On the Radical, Popular Creator of the First Female Superhero
How June Tarpé Mills Captured Audiences
In 1938, the release of Action Comics #1 changed the world forever when it introduced America to a fella by the name of Superman, and the superhero genre was born. That was the beginning of what is known as the Golden Age of comics.
Three years later, in April 1941, another game changer showed up: the first female superhero. Nope, not Wonder Woman—she would arrive eight months later in her star-spangled blue skirt (the high-waisted control-top briefs would come later). No, the FIRST female superhero was Miss Fury, created, written, and drawn by Tarpé Mills, who also happened to be a woman.
June Tarpé Mills was born in Brooklyn in 1912 or 1918, depending on the source. She was raised by a single mother, a widowed working woman who raised June and the children of June’s deceased sister. Mills worked as a model to help support her family and then to put herself through New York’s prestigious Pratt Institute, where she studied fashion illustration. Side note: Pratt Institute, founded in 1887, was one of the first colleges in the country open to all people, regardless of gender, race, or class.

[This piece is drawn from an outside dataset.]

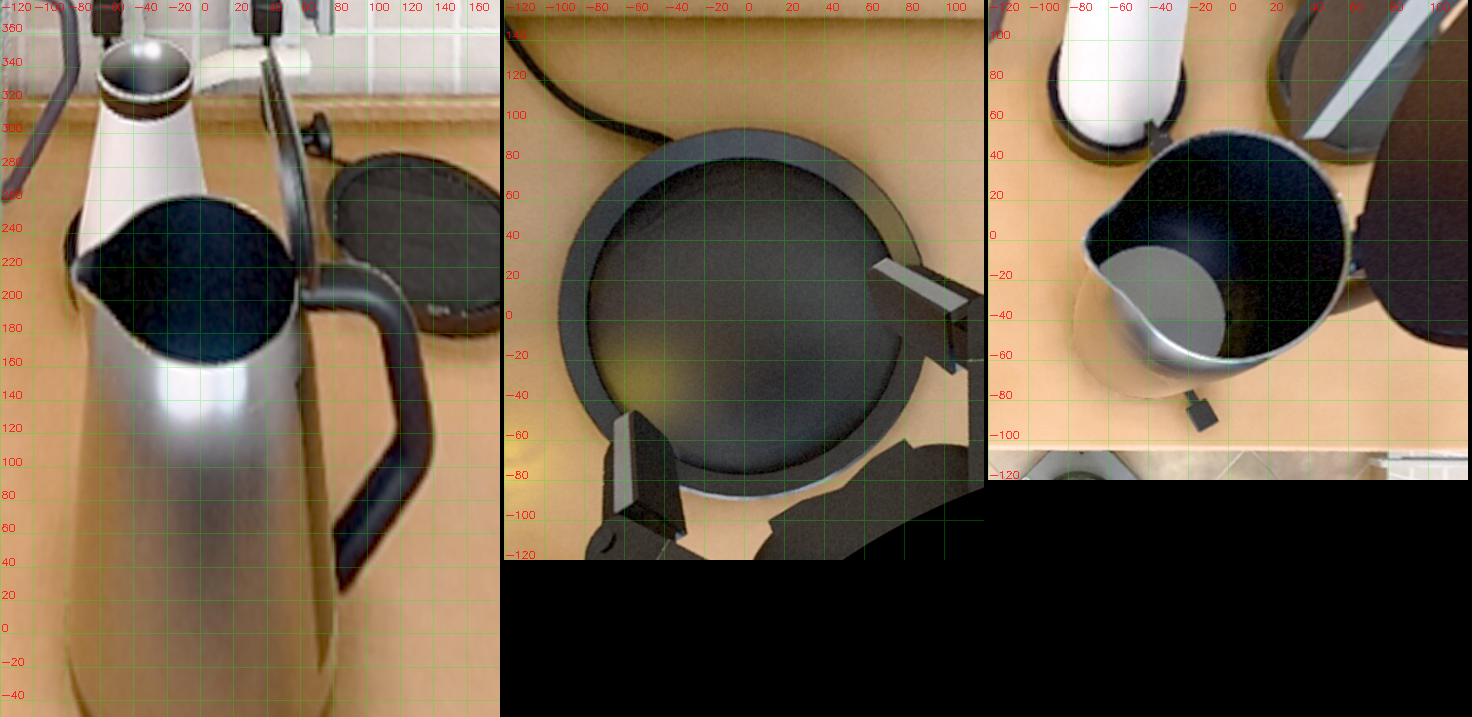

After a brief stint as a fashion illustrator, Mills started her comics career with her first comic, Daredevil Barry Finn, published in 1938 by Centaur Publications. As cartoonist and historian Trina Robbins writes, “From the beginning, Mills signed her comics with her sexually ambiguous middle name, a French-sounding version of her Irish grandmother’s maiden name, Tarpey.” Mills later told the New York Post, “It would have been a major let-down to the kids if they found out that the author of such virile and awesome characters was a gal.”
Mills’s career was going swimmingly, with her work regularly appearing in Amazing Mystery Funnies, Reg’lar Fellers Heroic Comics, and Target Comics, as she crafted such stand-out characters as the Catman and the Purple Zombie. However, the more coveted job in comics back then was the steady and reliable work of a weekly strip in a newspaper. This prestigious gig was not easy to come by, but in 1941 Tarpé Mills’s tremendous artistic talent and glamorous flair led her to sign a contract with the Bell syndicate to begin writing her game-changing Sunday strip The Black Fury (which soon became Miss Fury), featuring the first major female superhero ever.
With Fury, Tarpé Mills introduced the world to smart and seductive socialite Marla Drake, whose origin story as Miss Fury slyly thumbs its nose at the traditionally macho conventions of the superhero genre. Marla finds out that she and her friend Carol are wearing identical gowns to a masquerade ball. So, instead, she dons a skintight black leopard suit that had been given to her by her uncle and that once belonged to an African witch doctor. On her way to the soirée, Marla accidentally stumbles into vigilantism when she helps recapture an escaped murderer, disarming him using her suit’s claws, her quick thinking, and a puff of powder blown from her compact. And just like that, Miss Fury was born. Hey, I know it’s not being bitten by a radioactive spider . . . it’s better.
In November 1941, seven months after the strip began, The Black Fury was renamed Miss Fury. Even leading Tarpé Mills expert Trina Robbins doesn’t know why. It’s possible the change was made to really hit home that this superhero was a female, the likes of whom had never been seen before. The strip also reflected what was happening in the American workforce: women taking on roles and jobs previously reserved for the men who were now away, serving overseas. Fittingly, instead of random bad guys and gangsters, the villains in Miss Fury soon became colorful, wild, and weird Nazis, including archnemesis Erica von Kampf (yes, my friends, Kampf), a sexy spy who concealed a swastika-branded forehead beneath her bangs.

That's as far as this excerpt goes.